In 2017, district officials claimed “the video makes repeated racist and insensitive references to Middle Eastern people, stereotyping them based on their dress, accents and language, names, manner of praying and religious dietary restrictions,” according to the lawsuit.
Yu told News the district violated his First Amendment rights by punishing him for the video, which triggered a broader backlash that put his family in danger.
“What happened was completely out of our imagination,” he said. “They blew it way out of proportion … I received death threats. It put my family into hiding, and it was a rough time for us.”
Despite the trying time, Yu finished his senior year as class president and is now in college.
“It’s been a very long fight,” he said. “ … I hope it provides a safeguard for students across the country for many more years to come.”
The controversial video involved a teen playing video games in his room before being kidnapped by two other Afghan teens. Scenes involved plastic toy guns, a fake electrocution, and Yu rescuing his classmates with a campaign promise to protect his constituents, the News reports.

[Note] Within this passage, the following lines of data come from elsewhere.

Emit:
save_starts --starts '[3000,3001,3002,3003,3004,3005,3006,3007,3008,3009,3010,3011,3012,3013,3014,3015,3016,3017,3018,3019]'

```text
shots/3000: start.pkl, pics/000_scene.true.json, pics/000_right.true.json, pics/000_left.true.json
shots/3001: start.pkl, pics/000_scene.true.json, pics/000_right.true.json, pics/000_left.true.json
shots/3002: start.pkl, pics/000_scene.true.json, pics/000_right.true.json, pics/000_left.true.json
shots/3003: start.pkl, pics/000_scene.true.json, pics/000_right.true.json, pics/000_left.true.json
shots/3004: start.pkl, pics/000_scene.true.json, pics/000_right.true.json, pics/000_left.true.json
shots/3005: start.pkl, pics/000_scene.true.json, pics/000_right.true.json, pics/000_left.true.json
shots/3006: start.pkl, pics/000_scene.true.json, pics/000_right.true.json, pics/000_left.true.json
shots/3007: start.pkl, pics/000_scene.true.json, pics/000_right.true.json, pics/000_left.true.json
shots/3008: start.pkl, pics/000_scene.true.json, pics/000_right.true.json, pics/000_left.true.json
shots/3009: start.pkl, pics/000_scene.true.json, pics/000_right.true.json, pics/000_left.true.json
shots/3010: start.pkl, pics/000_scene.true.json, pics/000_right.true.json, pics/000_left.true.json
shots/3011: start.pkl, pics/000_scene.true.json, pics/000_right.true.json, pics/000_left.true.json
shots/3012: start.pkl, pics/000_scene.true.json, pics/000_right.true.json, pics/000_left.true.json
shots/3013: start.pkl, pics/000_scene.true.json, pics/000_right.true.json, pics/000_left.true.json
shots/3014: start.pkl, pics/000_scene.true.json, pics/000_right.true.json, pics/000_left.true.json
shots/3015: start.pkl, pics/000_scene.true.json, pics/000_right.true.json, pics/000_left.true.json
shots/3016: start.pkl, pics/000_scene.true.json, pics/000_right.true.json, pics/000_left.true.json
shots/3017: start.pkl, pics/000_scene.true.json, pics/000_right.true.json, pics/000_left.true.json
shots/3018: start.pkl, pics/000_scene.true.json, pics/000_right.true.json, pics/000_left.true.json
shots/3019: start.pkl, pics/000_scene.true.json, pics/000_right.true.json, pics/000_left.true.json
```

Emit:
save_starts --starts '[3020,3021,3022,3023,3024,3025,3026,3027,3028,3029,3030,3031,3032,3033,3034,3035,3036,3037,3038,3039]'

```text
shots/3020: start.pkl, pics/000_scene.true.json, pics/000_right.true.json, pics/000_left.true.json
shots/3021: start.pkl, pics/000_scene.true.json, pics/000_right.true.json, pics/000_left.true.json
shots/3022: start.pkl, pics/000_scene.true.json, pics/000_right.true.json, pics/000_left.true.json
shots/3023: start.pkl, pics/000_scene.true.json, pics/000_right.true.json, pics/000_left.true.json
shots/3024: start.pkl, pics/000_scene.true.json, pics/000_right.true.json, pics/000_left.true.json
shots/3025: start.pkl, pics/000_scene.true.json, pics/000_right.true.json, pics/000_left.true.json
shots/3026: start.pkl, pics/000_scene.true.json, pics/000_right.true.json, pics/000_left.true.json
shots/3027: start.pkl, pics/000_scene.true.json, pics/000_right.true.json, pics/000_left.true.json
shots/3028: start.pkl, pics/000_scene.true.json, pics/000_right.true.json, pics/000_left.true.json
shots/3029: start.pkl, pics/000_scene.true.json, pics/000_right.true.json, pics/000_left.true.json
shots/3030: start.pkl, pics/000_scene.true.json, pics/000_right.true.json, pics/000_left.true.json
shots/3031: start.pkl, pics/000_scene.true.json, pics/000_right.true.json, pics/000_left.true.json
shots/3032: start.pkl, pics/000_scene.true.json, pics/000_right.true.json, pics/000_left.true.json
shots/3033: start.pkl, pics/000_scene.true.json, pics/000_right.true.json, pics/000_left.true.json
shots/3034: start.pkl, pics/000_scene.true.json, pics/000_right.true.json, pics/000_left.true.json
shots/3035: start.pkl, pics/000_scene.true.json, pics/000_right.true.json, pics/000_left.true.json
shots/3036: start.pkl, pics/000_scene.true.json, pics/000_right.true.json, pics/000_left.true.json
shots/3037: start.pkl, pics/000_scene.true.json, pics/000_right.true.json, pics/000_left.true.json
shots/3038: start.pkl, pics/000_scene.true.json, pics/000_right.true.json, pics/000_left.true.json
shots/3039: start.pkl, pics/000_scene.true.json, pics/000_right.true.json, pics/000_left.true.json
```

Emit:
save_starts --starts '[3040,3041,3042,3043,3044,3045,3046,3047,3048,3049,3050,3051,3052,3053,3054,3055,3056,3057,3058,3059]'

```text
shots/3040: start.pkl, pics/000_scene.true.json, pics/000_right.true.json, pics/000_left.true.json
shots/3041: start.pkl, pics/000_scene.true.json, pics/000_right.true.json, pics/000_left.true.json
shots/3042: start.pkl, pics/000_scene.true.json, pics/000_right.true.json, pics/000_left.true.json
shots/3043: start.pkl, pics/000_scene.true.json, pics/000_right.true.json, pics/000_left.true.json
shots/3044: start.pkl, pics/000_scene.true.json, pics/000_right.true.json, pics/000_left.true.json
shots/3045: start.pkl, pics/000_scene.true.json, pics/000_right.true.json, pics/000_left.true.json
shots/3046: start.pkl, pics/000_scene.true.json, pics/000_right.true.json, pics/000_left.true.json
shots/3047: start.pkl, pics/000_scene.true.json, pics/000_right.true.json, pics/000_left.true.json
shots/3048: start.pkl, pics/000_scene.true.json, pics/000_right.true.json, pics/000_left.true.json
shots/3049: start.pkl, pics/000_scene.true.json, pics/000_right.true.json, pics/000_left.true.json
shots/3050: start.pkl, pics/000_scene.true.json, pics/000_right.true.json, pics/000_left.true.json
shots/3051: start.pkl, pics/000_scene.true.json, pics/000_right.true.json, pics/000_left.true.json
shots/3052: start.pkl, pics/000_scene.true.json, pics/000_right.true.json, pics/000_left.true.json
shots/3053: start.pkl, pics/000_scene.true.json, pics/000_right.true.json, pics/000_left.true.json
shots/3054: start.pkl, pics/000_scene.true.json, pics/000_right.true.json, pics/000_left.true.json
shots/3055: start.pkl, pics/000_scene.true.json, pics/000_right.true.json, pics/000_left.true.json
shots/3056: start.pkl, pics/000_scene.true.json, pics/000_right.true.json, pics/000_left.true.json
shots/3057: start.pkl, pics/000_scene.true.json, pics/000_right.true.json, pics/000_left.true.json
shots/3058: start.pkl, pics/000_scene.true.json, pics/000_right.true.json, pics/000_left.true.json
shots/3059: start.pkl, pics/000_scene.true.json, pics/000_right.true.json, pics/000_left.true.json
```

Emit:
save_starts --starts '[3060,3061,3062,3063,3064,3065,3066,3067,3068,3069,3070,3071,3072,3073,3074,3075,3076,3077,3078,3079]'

“In November 2019, U.S. District Court Judge Maxine Chesney ruled against the school district’s motion to dismiss the case, rejecting an argument that the parody constituted school-sponsored speech, according to Yu’s attorneys,” the News reports.
“In December, the district and its legal team were ordered to release more than 12,000 pages of documents that Yu’s attorneys said were previously withheld. A settlement was soon proposed.”
SRVUSD agreed in the settlement Tuesday to pay Yu $665,000 for “negative effects, disruption, and emotional distress” officials created and to post an apology on the district’s website within a week.